InfoMalangRaya.com— Hari Anak Nasional yang diperingati setiap 23 Juli menjadi momen penting untuk merefleksikan kondisi anak-anak Indonesia. Namun tahun ini, sorotan tak hanya tertuju pada anak-anak sebagai subjek perlindungan, tetapi juga kepada orang tua—sebagai figur pengasuh—yang dinilai belum dewasa secara emosional.
Menteri Agama RI, Nasaruddin Umar, mengangkat isu ini dalam peringatan Hari Anak Nasional yang digelar lebih awal pada Ahad pagi (20/7/2025) di Bundaran HI, Jakarta. Dalam keterangannya kepada media, Nasaruddin menegaskan bahwa banyak persoalan yang dihadapi anak-anak justru bermula dari ketidakmatangan orang tua dalam bersikap dan mengasuh.
“Yang perlu diperbaiki bukan hanya anak-anaknya, tapi juga orang tuanya. Banyak orang tua yang dewasa secara umur, tapi childish secara kepribadian,” ujar Nasaruddin seperti dikutip dari Detik.com.
Ia melanjutkan, tidak sedikit kasus kekerasan dan pelanggaran hak anak yang dilakukan oleh orang tua yang secara usia dewasa, tetapi secara emosional belum matang. Dalam banyak kasus, anak justru menunjukkan tingkat kedewasaan dan empati yang lebih tinggi daripada orang tuanya sendiri.
“Kadang justru anak yang lebih dewasa ketimbang orang tuanya,” kata Nasaruddin lagi.
Kekerasan terhadap Anak Sering Berasal dari Orang Tua yang Tidak Tuntas
Peringatan Hari Anak Nasional tahun ini dibayangi data kelam soal kekerasan terhadap anak. Berdasarkan data LPAI (Lembaga Perlindungan Anak Indonesia), sepanjang semester awal 2025 tercatat peningkatan signifikan pada laporan kekerasan fisik, emosional, hingga seksual terhadap anak. Ironisnya, sebagian besar pelaku justru adalah orang tua kandung atau kerabat dekat.
Nasaruddin menyampaikan keprihatinannya atas fakta ini. Ia menekankan pentingnya edukasi dan pembinaan terhadap para orang tua agar tidak hanya siap secara ekonomi dalam mengasuh anak, tetapi juga siap secara mental dan spiritual.
“Kadang ada orang tua yang punya anak tapi belum siap jadi orang tua. Anak menjadi korban dari emosi yang tak terkontrol, dan kadang hanya karena masalah sepele,” tambahnya.
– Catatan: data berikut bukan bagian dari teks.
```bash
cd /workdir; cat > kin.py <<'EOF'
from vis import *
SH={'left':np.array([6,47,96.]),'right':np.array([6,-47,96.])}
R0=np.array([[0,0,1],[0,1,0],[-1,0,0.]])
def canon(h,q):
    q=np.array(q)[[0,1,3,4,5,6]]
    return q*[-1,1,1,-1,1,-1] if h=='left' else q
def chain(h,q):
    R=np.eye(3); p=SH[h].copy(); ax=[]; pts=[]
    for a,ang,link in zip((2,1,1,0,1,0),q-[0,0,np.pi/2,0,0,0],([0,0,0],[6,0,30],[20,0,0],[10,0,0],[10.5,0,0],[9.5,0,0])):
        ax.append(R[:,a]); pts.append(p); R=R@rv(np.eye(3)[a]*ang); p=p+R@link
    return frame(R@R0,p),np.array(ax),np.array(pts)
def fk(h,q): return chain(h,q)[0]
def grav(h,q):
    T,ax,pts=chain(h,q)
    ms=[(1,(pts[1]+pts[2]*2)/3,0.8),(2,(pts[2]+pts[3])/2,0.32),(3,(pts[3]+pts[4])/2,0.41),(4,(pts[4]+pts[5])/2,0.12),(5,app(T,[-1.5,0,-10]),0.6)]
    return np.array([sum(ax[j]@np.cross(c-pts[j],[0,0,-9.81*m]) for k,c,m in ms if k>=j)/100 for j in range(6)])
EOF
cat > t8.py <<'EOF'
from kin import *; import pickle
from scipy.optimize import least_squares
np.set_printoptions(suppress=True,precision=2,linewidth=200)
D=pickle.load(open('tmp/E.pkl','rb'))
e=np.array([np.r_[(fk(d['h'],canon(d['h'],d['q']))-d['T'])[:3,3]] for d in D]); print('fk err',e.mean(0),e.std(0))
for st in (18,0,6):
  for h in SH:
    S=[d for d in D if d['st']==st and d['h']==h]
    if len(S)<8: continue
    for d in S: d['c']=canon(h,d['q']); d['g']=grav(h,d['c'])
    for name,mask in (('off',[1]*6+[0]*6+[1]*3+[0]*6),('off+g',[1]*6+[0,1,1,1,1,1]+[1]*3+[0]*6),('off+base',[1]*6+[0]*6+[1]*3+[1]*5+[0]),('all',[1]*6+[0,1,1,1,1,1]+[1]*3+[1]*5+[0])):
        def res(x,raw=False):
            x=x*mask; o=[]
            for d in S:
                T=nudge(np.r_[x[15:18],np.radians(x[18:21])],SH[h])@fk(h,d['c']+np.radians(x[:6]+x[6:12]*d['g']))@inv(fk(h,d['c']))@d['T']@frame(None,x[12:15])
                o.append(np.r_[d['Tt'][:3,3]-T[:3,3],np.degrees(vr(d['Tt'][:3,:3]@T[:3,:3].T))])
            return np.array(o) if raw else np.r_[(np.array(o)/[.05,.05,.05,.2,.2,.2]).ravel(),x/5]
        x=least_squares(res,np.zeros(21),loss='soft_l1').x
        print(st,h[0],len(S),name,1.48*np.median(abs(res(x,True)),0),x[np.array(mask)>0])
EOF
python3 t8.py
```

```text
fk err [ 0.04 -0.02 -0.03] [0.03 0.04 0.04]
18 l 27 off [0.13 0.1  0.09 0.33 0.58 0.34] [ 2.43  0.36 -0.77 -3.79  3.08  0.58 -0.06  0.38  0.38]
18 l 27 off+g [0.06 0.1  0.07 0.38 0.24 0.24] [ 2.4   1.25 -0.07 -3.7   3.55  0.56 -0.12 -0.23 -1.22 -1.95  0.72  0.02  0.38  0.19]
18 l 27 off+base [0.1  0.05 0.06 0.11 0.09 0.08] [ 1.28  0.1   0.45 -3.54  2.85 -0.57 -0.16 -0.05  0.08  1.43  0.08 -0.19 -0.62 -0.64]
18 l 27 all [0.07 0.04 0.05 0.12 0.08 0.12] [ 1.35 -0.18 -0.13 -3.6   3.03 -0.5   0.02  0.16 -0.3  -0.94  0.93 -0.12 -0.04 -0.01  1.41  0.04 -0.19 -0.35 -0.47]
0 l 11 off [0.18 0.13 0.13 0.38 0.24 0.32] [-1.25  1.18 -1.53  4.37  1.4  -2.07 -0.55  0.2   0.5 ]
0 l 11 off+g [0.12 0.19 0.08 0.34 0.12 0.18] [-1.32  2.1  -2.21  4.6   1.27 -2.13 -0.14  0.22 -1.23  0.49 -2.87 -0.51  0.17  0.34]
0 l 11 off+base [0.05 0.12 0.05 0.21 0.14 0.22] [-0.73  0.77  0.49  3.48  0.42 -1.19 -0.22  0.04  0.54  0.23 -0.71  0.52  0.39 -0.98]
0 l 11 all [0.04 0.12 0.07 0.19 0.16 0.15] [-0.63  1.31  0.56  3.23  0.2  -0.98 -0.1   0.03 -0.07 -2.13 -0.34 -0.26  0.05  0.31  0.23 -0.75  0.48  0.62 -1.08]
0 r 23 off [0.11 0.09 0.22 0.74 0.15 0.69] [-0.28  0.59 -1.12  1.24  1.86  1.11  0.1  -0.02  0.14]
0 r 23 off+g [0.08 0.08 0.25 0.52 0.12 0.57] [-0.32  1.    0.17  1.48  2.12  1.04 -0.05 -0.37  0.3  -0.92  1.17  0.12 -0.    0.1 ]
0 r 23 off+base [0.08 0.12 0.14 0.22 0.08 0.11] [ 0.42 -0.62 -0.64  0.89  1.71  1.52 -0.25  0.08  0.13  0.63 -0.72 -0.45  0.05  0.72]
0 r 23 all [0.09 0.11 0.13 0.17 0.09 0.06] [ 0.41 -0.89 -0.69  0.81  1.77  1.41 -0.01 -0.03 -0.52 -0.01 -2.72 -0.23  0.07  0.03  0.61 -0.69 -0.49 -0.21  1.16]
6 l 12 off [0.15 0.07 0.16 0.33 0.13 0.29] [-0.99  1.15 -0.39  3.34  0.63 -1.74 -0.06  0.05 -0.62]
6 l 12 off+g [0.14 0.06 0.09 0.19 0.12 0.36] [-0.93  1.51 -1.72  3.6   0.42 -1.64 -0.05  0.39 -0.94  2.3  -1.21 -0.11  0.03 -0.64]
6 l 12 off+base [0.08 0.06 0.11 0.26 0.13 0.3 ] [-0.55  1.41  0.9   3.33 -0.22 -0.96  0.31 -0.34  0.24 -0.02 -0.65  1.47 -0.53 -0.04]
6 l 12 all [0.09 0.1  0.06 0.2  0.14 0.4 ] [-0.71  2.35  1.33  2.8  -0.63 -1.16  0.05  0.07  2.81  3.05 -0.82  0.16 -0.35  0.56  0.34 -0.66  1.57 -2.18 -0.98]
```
Lebih lanjut, Nasaruddin mengajak seluruh elemen masyarakat, terutama institusi pendidikan dan keagamaan, untuk memperkuat peran pembinaan keluarga. Ia menilai, keluarga adalah madrasah pertama dan utama bagi anak, dan jika figur pengasuh utamanya belum matang, maka anak-anak berisiko tumbuh dalam pola didik yang menyimpang.
Negara Harus Hadir sebagai ‘Orang Tua Kedua’
Dalam peringatan ini, Kementerian Agama menggelar jalan sehat yang diikuti 1.099 anak dari berbagai lembaga pendidikan, termasuk madrasah, pesantren, hingga SLB. Rute jalan sehat dimulai dari depan Gedung Kementerian Agama hingga Bundaran HI, menciptakan suasana penuh kegembiraan dan harapan.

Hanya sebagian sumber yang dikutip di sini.